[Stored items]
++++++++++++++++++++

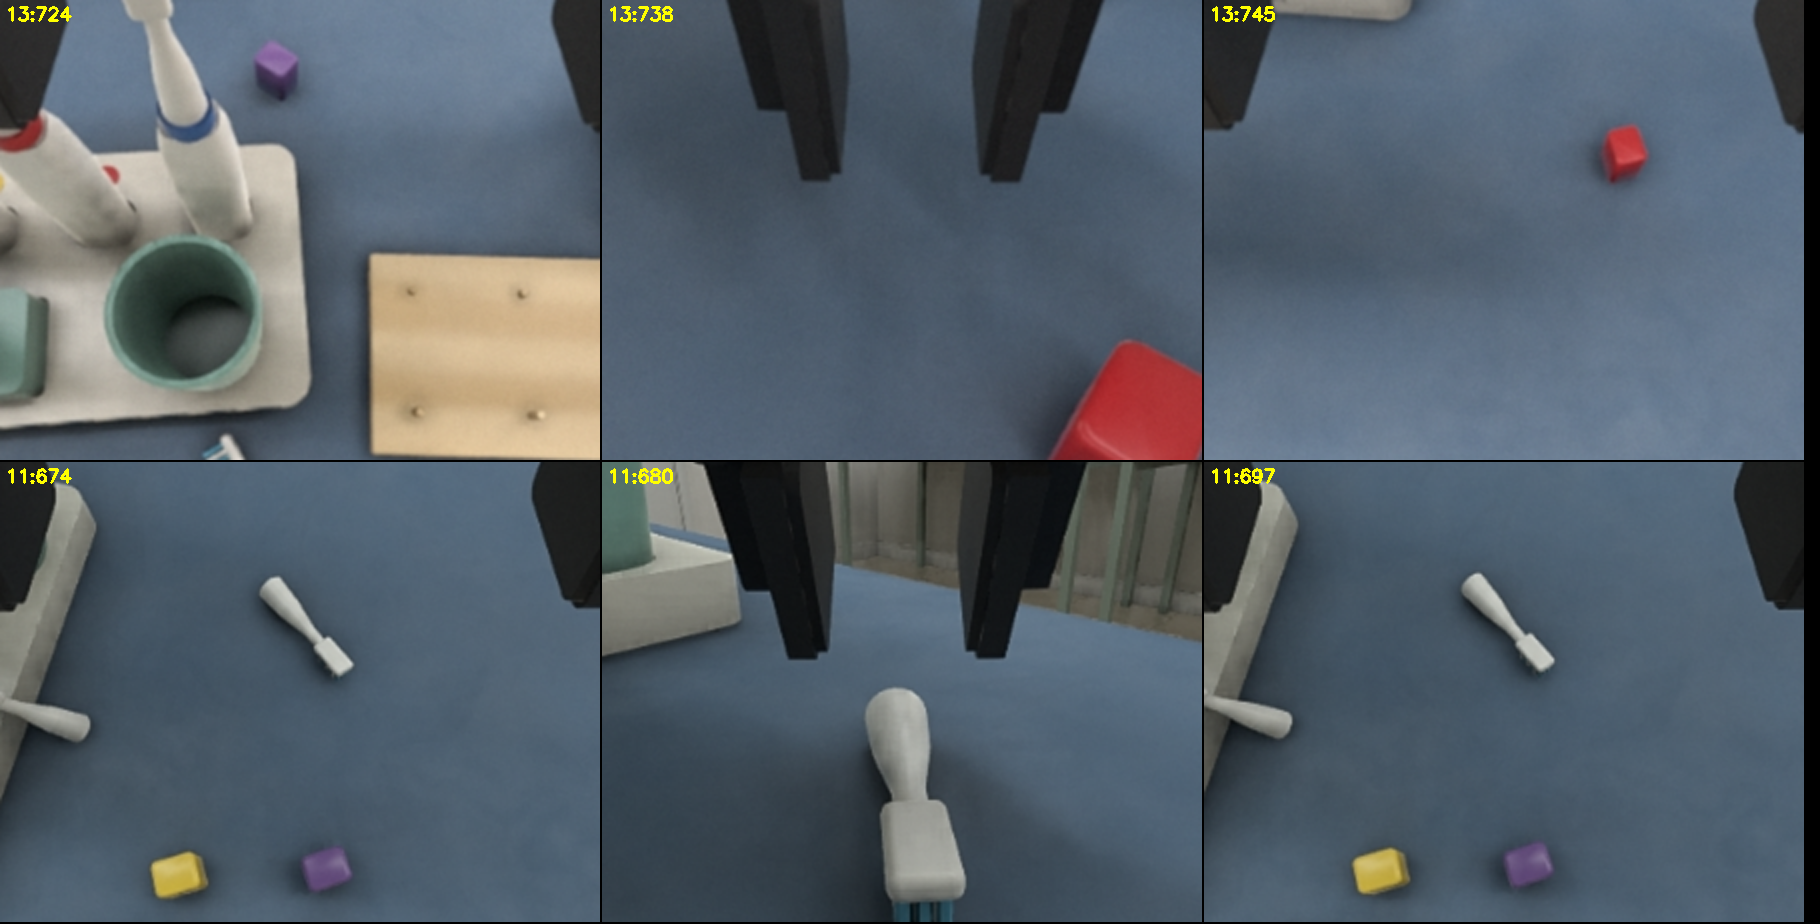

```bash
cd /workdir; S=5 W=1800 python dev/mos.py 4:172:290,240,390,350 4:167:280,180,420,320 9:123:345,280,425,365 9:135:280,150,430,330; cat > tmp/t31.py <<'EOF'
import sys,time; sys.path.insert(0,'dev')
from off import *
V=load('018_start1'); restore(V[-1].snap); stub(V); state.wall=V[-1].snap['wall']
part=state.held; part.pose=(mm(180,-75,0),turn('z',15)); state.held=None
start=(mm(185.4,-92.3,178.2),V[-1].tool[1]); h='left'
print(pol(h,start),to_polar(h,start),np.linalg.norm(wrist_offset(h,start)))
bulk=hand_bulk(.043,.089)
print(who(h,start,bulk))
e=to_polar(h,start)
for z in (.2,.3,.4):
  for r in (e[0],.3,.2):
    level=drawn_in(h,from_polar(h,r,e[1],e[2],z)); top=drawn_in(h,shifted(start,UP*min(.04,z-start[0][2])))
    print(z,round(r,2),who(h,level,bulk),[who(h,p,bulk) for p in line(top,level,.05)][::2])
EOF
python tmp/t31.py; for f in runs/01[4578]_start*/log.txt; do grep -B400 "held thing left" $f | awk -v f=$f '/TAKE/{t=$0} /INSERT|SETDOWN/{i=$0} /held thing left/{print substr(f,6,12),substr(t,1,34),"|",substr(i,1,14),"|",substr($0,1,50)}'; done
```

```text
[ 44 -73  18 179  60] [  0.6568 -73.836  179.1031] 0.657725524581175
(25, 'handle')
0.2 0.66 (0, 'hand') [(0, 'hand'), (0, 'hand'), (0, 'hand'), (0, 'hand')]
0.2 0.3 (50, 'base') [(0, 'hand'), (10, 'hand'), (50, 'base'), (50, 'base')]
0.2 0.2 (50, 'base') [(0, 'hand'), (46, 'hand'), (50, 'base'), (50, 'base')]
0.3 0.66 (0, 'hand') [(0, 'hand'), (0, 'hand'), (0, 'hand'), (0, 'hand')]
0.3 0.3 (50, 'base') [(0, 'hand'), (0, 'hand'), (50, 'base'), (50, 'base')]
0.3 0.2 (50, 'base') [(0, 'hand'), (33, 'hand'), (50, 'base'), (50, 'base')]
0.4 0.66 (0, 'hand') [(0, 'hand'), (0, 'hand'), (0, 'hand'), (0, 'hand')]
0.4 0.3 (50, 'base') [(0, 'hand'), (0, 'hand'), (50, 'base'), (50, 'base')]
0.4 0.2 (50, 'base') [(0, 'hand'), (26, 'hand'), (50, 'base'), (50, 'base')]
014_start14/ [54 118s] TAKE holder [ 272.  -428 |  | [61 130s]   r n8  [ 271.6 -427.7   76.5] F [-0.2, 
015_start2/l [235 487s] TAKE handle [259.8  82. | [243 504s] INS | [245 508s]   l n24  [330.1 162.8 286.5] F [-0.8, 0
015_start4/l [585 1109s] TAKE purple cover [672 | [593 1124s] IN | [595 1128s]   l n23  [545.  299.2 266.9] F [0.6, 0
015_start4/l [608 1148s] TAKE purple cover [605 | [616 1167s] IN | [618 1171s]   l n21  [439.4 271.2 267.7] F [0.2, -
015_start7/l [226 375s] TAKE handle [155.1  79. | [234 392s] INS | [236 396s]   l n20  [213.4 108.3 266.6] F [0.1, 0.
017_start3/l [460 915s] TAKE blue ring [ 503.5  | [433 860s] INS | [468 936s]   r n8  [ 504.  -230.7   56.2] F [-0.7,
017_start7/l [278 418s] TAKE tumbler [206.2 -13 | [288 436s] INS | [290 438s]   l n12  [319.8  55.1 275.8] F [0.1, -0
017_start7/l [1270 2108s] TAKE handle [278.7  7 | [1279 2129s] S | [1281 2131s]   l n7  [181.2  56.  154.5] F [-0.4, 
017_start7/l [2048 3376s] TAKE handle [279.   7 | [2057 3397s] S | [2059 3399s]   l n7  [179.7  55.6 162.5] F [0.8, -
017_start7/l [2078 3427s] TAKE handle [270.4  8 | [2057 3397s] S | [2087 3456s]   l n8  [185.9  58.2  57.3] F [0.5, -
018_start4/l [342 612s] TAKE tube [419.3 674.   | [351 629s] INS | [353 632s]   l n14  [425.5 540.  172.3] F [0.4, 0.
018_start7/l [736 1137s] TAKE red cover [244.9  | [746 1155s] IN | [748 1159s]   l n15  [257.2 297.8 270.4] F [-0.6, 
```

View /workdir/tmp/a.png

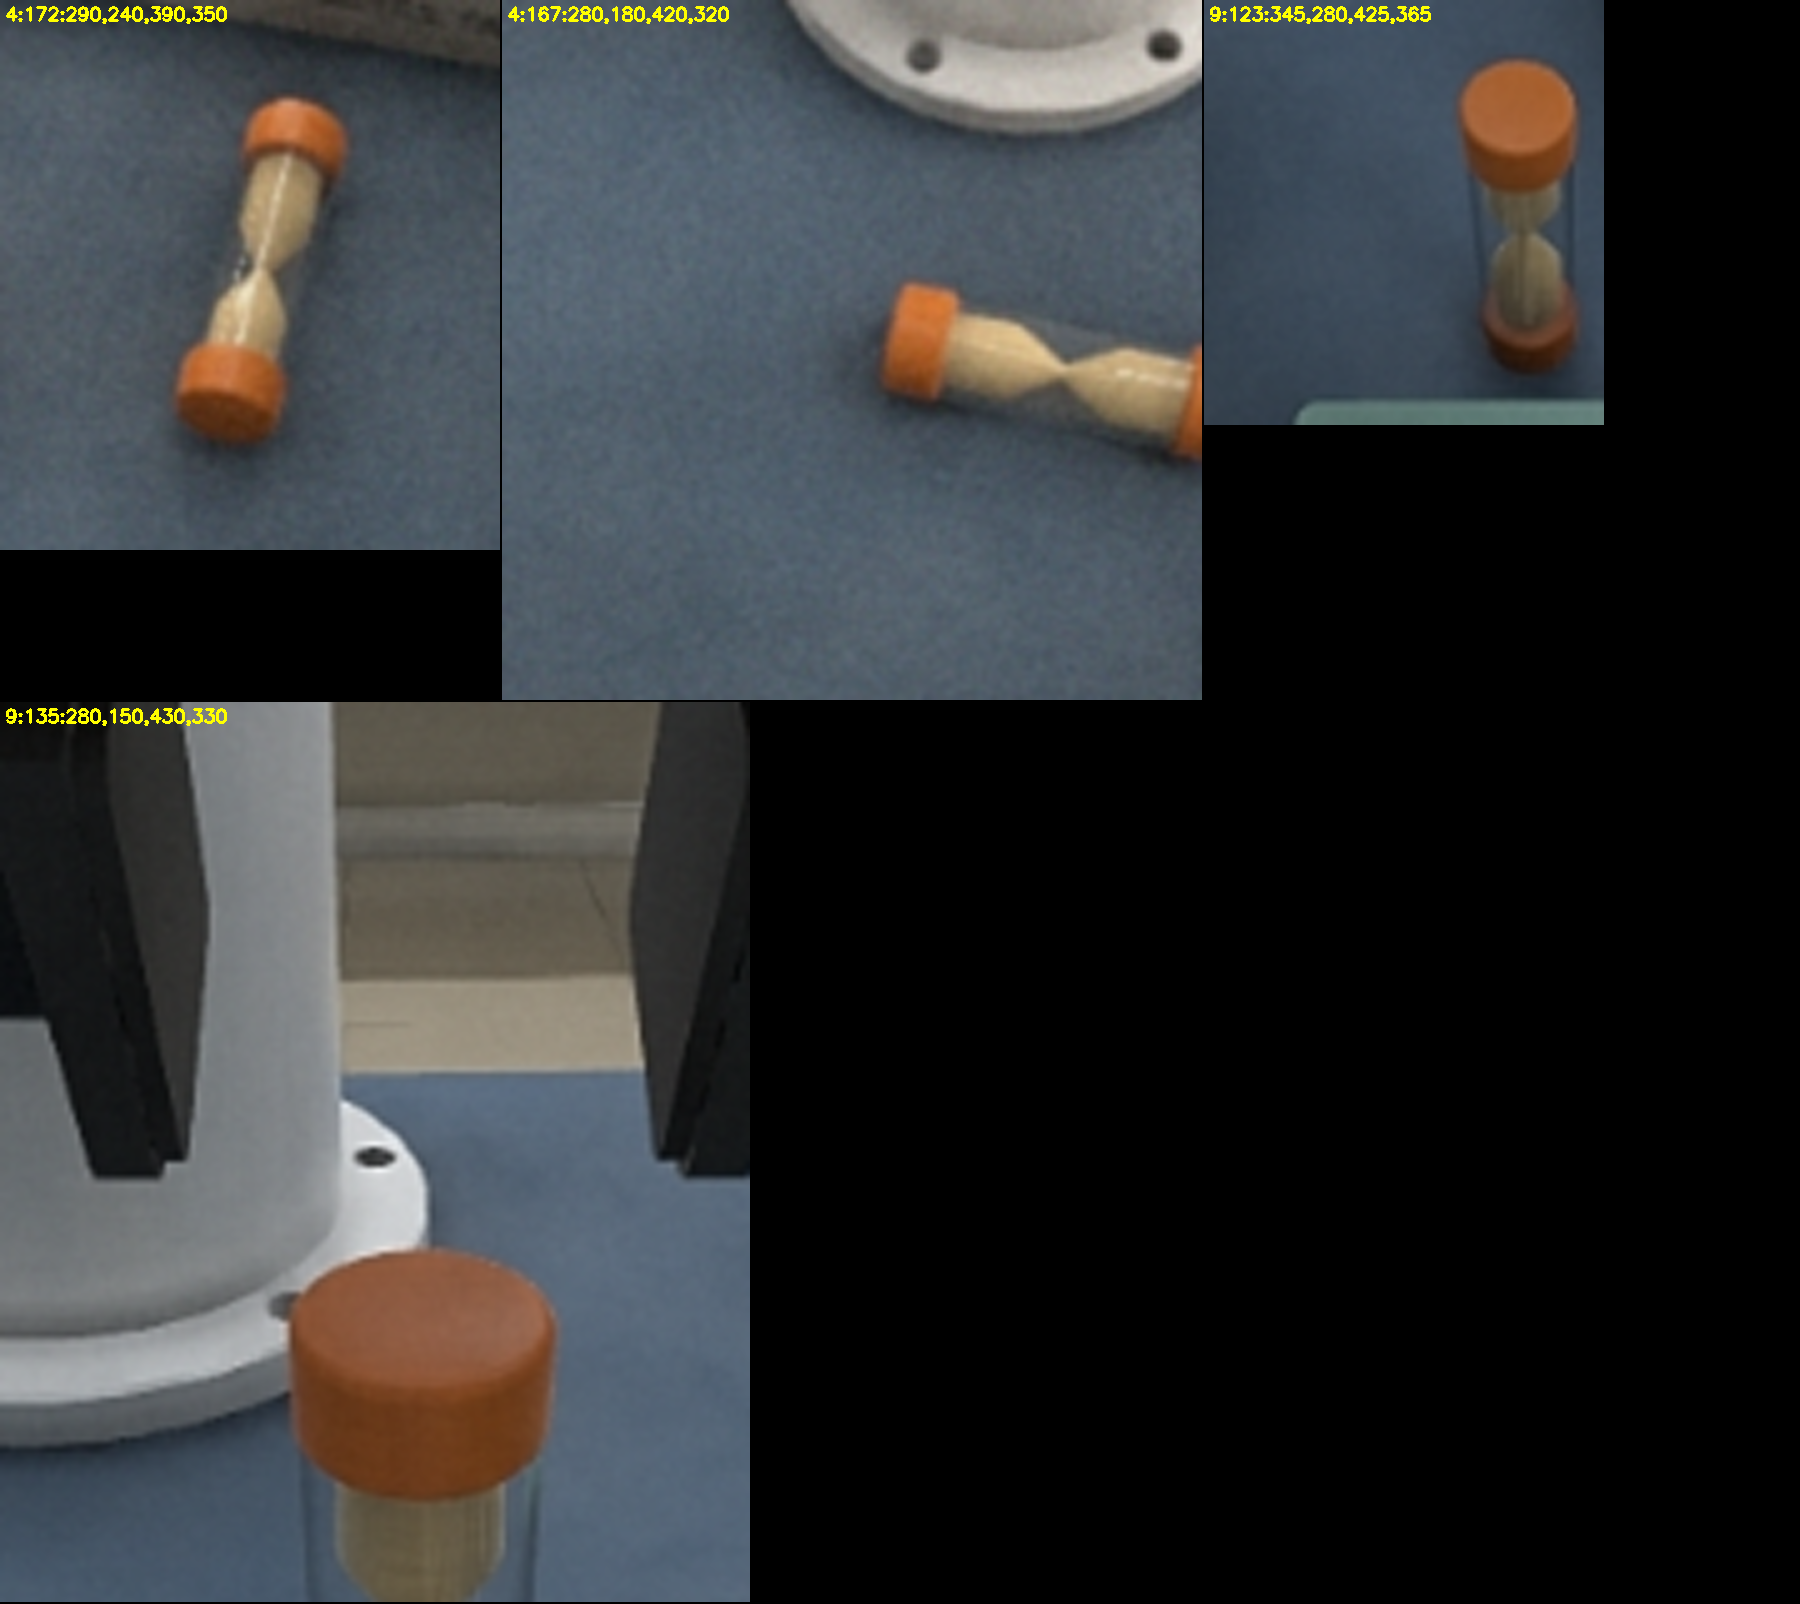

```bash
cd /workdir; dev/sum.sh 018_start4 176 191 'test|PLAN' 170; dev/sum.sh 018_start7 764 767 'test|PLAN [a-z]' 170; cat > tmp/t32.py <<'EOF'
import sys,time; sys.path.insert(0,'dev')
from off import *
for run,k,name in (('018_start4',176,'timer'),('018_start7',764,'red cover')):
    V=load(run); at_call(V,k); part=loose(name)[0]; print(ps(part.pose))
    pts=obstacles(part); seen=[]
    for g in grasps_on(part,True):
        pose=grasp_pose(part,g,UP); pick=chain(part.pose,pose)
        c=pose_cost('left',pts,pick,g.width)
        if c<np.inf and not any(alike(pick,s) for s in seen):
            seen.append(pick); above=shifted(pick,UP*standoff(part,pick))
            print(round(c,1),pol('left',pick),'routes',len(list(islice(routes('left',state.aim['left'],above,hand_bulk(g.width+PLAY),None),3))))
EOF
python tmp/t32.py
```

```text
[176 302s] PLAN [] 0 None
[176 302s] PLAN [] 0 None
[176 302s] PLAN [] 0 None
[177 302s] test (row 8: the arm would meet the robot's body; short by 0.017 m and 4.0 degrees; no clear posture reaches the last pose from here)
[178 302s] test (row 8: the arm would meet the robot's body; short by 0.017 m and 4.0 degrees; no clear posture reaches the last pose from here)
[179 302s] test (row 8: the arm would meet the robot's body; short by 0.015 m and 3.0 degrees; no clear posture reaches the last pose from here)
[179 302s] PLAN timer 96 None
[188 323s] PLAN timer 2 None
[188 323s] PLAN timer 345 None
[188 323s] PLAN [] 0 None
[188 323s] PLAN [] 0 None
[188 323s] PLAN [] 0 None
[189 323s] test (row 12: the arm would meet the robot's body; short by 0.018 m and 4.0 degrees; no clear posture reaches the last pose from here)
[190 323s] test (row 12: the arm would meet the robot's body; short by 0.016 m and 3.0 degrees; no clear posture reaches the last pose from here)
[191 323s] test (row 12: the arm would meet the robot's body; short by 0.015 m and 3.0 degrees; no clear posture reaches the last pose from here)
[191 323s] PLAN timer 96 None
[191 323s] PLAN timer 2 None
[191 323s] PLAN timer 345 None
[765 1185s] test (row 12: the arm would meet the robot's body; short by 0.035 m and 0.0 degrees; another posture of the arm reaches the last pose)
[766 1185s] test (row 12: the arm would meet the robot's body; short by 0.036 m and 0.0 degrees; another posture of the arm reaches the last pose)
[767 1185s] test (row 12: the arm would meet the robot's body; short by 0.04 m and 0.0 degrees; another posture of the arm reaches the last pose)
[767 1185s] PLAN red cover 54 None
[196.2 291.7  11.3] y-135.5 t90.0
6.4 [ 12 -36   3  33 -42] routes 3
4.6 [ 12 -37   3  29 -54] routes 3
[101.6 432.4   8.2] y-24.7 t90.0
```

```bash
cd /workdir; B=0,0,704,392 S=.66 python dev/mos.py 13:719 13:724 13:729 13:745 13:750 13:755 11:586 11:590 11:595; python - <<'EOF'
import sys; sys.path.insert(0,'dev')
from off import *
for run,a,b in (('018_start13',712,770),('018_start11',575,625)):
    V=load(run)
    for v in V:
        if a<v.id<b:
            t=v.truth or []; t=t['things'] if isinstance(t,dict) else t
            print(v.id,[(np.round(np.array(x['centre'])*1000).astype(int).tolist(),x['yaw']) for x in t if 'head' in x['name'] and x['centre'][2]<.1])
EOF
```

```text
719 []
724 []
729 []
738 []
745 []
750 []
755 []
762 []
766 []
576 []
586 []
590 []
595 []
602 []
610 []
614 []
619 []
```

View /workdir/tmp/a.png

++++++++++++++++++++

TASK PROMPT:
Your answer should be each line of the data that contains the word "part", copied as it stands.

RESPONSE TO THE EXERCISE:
part=state.held; part.pose=(mm(180,-75,0),turn('z',15)); state.held=None
    V=load(run); at_call(V,k); part=loose(name)[0]; print(ps(part.pose))
    pts=obstacles(part); seen=[]
    for g in grasps_on(part,True):
        pose=grasp_pose(part,g,UP); pick=chain(part.pose,pose)
            seen.append(pick); above=shifted(pick,UP*standoff(part,pick))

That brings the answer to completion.